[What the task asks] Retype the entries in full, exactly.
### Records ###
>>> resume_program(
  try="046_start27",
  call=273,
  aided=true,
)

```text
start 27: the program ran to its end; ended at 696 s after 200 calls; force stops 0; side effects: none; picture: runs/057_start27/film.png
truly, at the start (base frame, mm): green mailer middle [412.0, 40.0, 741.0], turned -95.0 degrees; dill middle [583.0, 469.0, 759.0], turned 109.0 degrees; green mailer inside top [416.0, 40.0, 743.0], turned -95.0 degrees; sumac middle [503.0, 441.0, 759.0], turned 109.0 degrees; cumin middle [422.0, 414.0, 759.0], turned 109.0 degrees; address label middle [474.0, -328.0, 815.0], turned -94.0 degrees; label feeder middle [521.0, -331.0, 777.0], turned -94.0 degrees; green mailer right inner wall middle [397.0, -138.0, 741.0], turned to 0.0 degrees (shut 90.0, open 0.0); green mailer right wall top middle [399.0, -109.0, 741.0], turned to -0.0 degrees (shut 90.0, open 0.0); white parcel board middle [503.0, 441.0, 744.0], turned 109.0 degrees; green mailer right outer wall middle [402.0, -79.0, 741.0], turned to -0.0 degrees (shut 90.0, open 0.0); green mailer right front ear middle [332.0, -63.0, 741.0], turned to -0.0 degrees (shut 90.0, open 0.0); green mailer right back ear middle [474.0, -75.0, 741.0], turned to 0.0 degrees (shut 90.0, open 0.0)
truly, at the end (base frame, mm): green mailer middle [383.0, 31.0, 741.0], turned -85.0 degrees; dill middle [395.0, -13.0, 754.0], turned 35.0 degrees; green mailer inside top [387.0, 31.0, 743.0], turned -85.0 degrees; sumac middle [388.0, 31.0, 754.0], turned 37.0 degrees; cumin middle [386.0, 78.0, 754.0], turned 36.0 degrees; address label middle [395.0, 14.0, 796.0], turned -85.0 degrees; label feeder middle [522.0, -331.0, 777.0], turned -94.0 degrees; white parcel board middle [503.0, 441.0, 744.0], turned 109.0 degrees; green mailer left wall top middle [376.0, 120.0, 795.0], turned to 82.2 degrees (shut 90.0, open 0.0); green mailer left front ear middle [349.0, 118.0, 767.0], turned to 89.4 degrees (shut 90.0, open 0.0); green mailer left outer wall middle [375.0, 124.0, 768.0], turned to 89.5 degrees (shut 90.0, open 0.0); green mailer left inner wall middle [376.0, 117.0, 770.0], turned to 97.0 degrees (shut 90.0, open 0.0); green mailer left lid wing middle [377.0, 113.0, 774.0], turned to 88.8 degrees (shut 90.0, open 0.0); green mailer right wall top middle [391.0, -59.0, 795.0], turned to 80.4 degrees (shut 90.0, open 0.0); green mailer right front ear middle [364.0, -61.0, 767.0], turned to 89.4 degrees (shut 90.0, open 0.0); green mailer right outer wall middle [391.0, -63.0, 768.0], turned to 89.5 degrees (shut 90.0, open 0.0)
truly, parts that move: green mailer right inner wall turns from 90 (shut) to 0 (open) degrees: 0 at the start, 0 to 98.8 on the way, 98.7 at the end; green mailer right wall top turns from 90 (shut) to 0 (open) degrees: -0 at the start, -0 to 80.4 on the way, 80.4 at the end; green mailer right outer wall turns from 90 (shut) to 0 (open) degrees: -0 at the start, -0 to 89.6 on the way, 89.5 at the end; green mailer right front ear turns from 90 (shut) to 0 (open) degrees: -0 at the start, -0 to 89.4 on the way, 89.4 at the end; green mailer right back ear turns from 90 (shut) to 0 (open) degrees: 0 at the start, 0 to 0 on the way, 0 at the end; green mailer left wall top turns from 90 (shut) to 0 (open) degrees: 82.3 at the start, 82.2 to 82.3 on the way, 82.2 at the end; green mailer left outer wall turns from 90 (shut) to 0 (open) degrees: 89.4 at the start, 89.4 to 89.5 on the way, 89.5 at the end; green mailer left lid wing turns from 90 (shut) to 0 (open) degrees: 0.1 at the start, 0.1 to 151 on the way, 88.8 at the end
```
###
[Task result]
>>> resume_program(
  try="046_start27",
  call=273,
  aided=true,
)

```text
start 27: the program ran to its end; ended at 696 s after 200 calls; force stops 0; side effects: none; picture: runs/057_start27/film.png
truly, at the start (base frame, mm): green mailer middle [412.0, 40.0, 741.0], turned -95.0 degrees; dill middle [583.0, 469.0, 759.0], turned 109.0 degrees; green mailer inside top [416.0, 40.0, 743.0], turned -95.0 degrees; sumac middle [503.0, 441.0, 759.0], turned 109.0 degrees; cumin middle [422.0, 414.0, 759.0], turned 109.0 degrees; address label middle [474.0, -328.0, 815.0], turned -94.0 degrees; label feeder middle [521.0, -331.0, 777.0], turned -94.0 degrees; green mailer right inner wall middle [397.0, -138.0, 741.0], turned to 0.0 degrees (shut 90.0, open 0.0); green mailer right wall top middle [399.0, -109.0, 741.0], turned to -0.0 degrees (shut 90.0, open 0.0); white parcel board middle [503.0, 441.0, 744.0], turned 109.0 degrees; green mailer right outer wall middle [402.0, -79.0, 741.0], turned to -0.0 degrees (shut 90.0, open 0.0); green mailer right front ear middle [332.0, -63.0, 741.0], turned to -0.0 degrees (shut 90.0, open 0.0); green mailer right back ear middle [474.0, -75.0, 741.0], turned to 0.0 degrees (shut 90.0, open 0.0)
truly, at the end (base frame, mm): green mailer middle [383.0, 31.0, 741.0], turned -85.0 degrees; dill middle [395.0, -13.0, 754.0], turned 35.0 degrees; green mailer inside top [387.0, 31.0, 743.0], turned -85.0 degrees; sumac middle [388.0, 31.0, 754.0], turned 37.0 degrees; cumin middle [386.0, 78.0, 754.0], turned 36.0 degrees; address label middle [395.0, 14.0, 796.0], turned -85.0 degrees; label feeder middle [522.0, -331.0, 777.0], turned -94.0 degrees; white parcel board middle [503.0, 441.0, 744.0], turned 109.0 degrees; green mailer left wall top middle [376.0, 120.0, 795.0], turned to 82.2 degrees (shut 90.0, open 0.0); green mailer left front ear middle [349.0, 118.0, 767.0], turned to 89.4 degrees (shut 90.0, open 0.0); green mailer left outer wall middle [375.0, 124.0, 768.0], turned to 89.5 degrees (shut 90.0, open 0.0); green mailer left inner wall middle [376.0, 117.0, 770.0], turned to 97.0 degrees (shut 90.0, open 0.0); green mailer left lid wing middle [377.0, 113.0, 774.0], turned to 88.8 degrees (shut 90.0, open 0.0); green mailer right wall top middle [391.0, -59.0, 795.0], turned to 80.4 degrees (shut 90.0, open 0.0); green mailer right front ear middle [364.0, -61.0, 767.0], turned to 89.4 degrees (shut 90.0, open 0.0); green mailer right outer wall middle [391.0, -63.0, 768.0], turned to 89.5 degrees (shut 90.0, open 0.0)
truly, parts that move: green mailer right inner wall turns from 90 (shut) to 0 (open) degrees: 0 at the start, 0 to 98.8 on the way, 98.7 at the end; green mailer right wall top turns from 90 (shut) to 0 (open) degrees: -0 at the start, -0 to 80.4 on the way, 80.4 at the end; green mailer right outer wall turns from 90 (shut) to 0 (open) degrees: -0 at the start, -0 to 89.6 on the way, 89.5 at the end; green mailer right front ear turns from 90 (shut) to 0 (open) degrees: -0 at the start, -0 to 89.4 on the way, 89.4 at the end; green mailer right back ear turns from 90 (shut) to 0 (open) degrees: 0 at the start, 0 to 0 on the way, 0 at the end; green mailer left wall top turns from 90 (shut) to 0 (open) degrees: 82.3 at the start, 82.2 to 82.3 on the way, 82.2 at the end; green mailer left outer wall turns from 90 (shut) to 0 (open) degrees: 89.4 at the start, 89.4 to 89.5 on the way, 89.5 at the end; green mailer left lid wing turns from 90 (shut) to 0 (open) degrees: 0.1 at the start, 0.1 to 151 on the way, 88.8 at the end
```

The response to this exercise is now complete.